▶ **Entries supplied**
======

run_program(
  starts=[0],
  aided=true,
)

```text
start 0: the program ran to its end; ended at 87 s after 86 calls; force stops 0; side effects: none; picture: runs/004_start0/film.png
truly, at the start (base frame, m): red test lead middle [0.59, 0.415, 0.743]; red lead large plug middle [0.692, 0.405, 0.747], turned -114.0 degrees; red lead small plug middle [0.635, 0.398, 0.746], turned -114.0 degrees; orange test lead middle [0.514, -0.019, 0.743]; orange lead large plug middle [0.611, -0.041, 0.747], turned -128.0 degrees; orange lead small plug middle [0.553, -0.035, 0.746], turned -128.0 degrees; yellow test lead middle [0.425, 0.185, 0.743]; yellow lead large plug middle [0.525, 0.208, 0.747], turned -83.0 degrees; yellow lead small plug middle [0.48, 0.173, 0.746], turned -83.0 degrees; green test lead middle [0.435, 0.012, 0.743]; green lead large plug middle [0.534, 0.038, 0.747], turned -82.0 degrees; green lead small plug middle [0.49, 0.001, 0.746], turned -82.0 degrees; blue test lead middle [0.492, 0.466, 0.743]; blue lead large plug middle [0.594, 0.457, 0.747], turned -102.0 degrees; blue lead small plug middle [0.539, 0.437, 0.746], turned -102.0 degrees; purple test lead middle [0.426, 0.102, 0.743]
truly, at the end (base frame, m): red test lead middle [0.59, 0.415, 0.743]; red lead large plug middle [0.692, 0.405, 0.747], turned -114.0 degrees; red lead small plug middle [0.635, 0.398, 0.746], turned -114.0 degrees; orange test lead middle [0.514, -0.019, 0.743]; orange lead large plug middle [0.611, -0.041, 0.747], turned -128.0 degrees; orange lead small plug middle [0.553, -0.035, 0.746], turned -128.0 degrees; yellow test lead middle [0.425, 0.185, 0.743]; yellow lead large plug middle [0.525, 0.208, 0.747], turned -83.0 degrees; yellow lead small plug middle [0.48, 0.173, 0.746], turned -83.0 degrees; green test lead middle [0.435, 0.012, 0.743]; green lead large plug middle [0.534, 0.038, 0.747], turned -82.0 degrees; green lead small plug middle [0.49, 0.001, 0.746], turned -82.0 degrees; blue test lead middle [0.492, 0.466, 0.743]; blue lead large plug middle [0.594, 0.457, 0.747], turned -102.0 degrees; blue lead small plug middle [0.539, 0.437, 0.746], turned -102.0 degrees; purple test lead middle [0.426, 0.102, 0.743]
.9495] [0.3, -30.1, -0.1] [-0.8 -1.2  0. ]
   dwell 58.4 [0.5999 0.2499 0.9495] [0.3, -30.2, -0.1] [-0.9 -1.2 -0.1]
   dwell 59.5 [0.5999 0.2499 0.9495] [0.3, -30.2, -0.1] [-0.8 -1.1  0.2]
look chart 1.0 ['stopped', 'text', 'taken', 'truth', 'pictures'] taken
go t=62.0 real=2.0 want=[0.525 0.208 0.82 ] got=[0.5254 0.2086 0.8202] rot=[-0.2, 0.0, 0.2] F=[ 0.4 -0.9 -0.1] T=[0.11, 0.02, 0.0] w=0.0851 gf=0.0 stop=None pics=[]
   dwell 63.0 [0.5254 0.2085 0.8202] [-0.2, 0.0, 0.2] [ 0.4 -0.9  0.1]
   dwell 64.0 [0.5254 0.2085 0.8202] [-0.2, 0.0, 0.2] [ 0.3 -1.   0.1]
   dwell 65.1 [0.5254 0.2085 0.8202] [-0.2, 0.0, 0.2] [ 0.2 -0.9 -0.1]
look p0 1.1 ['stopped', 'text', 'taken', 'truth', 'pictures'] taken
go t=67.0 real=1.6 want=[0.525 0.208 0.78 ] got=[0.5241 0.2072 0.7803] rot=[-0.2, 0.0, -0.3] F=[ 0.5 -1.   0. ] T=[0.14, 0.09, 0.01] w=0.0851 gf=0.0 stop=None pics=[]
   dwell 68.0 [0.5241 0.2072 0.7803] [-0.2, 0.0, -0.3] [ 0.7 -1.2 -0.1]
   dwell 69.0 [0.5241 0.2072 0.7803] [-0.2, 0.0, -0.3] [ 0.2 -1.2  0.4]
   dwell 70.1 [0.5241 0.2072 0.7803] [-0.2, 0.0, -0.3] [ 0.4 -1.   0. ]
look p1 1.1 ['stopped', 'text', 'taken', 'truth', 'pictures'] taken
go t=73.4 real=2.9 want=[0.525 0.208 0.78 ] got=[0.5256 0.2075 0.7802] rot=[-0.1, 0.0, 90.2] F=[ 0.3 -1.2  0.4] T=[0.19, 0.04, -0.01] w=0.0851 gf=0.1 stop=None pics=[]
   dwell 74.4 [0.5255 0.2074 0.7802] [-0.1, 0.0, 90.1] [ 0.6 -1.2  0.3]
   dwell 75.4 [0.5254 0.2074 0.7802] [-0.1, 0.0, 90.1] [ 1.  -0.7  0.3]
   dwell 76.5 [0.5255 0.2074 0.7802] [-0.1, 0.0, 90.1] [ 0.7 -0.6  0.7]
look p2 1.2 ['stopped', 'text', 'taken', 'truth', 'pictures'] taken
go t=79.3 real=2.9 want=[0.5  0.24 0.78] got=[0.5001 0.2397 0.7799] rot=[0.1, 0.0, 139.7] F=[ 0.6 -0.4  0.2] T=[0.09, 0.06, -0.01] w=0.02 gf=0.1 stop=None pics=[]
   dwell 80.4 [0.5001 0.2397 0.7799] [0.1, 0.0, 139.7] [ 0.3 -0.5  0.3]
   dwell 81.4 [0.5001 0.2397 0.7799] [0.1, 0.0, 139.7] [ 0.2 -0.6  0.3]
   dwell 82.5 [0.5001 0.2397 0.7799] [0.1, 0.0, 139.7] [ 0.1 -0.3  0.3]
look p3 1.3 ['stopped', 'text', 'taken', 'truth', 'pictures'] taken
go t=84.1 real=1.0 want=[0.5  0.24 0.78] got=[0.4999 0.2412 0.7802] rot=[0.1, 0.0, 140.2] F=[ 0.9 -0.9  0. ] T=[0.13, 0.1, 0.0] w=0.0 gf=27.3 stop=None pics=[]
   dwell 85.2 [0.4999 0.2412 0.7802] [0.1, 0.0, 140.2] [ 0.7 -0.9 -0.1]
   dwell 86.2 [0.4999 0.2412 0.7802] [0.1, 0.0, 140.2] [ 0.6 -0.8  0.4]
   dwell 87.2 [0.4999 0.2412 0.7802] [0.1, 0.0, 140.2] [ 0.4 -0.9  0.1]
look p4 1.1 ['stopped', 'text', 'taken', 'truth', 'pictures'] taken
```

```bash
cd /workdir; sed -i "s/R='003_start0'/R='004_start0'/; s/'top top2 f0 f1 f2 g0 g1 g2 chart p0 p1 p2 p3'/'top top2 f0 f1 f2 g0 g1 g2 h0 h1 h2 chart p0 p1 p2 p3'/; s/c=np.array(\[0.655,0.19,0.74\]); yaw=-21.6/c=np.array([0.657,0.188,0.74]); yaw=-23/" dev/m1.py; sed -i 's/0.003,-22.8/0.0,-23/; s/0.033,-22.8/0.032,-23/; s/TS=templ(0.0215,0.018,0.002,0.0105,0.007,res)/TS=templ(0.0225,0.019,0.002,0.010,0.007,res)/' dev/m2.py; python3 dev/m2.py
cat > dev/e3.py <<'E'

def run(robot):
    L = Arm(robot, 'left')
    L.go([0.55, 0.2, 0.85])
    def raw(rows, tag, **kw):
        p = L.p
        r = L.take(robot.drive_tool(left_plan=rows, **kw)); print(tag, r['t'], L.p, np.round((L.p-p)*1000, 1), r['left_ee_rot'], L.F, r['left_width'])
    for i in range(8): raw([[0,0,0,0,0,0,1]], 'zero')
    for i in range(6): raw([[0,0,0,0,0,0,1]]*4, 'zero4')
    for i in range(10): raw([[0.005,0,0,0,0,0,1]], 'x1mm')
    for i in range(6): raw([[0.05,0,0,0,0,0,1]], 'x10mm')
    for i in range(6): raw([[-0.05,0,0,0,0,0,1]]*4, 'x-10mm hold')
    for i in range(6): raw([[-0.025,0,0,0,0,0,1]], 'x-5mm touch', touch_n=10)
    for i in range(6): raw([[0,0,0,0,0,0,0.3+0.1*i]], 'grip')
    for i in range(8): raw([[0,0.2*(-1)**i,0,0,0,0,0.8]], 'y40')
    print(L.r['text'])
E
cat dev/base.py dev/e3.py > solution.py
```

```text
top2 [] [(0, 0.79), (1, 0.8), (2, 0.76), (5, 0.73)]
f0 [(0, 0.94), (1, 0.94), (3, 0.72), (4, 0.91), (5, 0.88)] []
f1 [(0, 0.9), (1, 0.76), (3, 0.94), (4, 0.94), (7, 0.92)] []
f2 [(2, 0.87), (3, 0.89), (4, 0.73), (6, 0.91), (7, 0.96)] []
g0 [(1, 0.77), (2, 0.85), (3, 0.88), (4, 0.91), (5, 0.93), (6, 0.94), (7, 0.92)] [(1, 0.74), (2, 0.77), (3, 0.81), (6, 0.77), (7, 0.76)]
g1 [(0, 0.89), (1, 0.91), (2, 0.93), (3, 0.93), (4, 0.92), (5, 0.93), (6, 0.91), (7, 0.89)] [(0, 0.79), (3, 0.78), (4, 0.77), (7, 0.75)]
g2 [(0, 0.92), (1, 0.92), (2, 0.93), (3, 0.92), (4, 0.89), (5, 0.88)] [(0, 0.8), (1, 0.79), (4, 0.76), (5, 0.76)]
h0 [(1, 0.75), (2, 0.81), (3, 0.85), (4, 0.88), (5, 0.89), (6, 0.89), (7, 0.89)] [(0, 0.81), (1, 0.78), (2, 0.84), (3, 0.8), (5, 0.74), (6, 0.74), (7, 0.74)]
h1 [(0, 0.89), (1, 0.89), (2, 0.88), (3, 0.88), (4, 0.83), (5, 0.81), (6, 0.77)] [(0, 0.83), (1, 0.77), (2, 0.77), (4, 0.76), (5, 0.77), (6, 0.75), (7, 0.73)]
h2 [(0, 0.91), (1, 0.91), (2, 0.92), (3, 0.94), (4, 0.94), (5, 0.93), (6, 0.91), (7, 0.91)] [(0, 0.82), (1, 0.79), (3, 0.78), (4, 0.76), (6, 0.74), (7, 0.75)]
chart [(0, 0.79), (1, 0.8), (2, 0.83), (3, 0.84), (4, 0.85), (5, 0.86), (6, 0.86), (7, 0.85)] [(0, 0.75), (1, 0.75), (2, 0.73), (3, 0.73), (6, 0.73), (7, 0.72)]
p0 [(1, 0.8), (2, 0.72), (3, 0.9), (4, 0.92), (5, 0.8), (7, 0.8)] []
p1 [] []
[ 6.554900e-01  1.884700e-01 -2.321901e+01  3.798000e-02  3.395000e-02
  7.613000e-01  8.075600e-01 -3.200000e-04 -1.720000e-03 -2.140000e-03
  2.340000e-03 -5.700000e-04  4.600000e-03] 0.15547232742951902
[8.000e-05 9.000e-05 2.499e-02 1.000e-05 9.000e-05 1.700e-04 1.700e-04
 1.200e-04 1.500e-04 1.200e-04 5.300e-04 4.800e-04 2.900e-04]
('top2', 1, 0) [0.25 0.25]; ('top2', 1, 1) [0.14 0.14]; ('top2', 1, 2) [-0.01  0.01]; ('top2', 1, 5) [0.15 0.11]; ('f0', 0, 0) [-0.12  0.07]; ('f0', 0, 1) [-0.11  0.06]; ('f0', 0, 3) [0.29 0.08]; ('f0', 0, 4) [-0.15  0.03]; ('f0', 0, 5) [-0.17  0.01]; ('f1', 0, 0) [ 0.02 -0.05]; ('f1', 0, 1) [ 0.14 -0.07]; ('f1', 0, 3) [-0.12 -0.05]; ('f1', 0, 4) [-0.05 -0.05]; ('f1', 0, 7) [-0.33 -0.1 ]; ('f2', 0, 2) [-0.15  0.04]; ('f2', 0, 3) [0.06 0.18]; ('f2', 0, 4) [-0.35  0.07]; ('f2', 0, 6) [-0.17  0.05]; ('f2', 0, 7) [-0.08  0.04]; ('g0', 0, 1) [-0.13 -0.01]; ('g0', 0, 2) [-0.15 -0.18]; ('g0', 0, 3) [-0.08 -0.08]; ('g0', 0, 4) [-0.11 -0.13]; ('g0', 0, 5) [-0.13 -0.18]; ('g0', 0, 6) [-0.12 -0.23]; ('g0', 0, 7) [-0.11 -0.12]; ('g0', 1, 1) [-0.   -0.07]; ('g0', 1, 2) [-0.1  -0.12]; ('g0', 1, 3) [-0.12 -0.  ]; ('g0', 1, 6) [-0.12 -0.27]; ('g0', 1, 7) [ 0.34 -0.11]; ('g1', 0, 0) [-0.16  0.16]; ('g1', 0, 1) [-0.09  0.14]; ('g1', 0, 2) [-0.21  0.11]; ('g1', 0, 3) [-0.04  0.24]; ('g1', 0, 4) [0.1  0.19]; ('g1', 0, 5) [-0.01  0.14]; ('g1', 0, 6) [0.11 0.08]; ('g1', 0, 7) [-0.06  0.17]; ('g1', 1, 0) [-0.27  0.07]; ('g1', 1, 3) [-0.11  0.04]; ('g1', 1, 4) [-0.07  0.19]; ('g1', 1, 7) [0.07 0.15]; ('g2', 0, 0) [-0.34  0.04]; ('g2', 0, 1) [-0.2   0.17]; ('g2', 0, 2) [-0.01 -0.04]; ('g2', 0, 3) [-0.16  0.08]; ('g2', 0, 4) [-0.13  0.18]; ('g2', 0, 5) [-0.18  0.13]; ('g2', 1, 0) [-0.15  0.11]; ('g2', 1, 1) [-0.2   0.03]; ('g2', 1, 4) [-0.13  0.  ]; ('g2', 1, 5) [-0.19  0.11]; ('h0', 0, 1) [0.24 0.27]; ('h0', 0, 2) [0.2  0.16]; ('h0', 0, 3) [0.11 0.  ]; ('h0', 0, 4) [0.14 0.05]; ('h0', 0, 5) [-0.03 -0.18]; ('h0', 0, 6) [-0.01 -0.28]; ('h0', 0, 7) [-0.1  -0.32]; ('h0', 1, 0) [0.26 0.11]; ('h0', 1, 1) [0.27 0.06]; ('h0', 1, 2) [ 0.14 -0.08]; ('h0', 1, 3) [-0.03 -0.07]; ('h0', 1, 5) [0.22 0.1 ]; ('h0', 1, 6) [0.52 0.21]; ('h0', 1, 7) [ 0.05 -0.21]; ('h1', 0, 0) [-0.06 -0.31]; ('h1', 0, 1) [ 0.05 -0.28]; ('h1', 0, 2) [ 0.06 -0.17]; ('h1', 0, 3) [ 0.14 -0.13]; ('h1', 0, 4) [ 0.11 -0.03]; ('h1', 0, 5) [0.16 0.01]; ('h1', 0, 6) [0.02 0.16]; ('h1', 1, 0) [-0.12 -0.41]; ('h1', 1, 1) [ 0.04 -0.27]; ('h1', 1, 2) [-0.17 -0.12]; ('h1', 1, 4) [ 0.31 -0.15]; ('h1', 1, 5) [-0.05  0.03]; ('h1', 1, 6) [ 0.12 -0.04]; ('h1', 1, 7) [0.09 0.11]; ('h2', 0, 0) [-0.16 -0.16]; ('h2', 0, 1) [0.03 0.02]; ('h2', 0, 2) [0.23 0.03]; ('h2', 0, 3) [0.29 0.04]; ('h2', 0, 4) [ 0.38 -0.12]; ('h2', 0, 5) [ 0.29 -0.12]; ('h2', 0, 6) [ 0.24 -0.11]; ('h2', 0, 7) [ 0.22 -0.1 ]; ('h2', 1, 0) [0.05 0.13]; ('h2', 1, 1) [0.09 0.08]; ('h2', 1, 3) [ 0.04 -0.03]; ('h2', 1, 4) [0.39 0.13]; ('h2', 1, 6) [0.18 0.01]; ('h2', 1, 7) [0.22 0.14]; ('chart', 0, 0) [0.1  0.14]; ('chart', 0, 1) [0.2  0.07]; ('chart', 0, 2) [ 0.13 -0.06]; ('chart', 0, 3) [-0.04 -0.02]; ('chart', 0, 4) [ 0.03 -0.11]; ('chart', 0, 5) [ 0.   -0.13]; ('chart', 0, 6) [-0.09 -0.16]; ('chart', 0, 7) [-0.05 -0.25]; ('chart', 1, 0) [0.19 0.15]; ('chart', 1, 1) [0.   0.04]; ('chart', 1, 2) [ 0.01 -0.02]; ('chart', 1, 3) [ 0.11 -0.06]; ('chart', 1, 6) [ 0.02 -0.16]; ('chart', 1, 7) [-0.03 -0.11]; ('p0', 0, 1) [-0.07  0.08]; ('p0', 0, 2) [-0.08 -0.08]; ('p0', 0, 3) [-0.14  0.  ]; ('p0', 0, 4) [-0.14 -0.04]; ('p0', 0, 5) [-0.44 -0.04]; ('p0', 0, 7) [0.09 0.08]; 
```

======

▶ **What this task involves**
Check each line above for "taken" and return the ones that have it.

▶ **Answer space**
look chart 1.0 ['stopped', 'text', 'taken', 'truth', 'pictures'] taken
look p0 1.1 ['stopped', 'text', 'taken', 'truth', 'pictures'] taken
look p1 1.1 ['stopped', 'text', 'taken', 'truth', 'pictures'] taken
look p2 1.2 ['stopped', 'text', 'taken', 'truth', 'pictures'] taken
look p3 1.3 ['stopped', 'text', 'taken', 'truth', 'pictures'] taken
look p4 1.1 ['stopped', 'text', 'taken', 'truth', 'pictures'] taken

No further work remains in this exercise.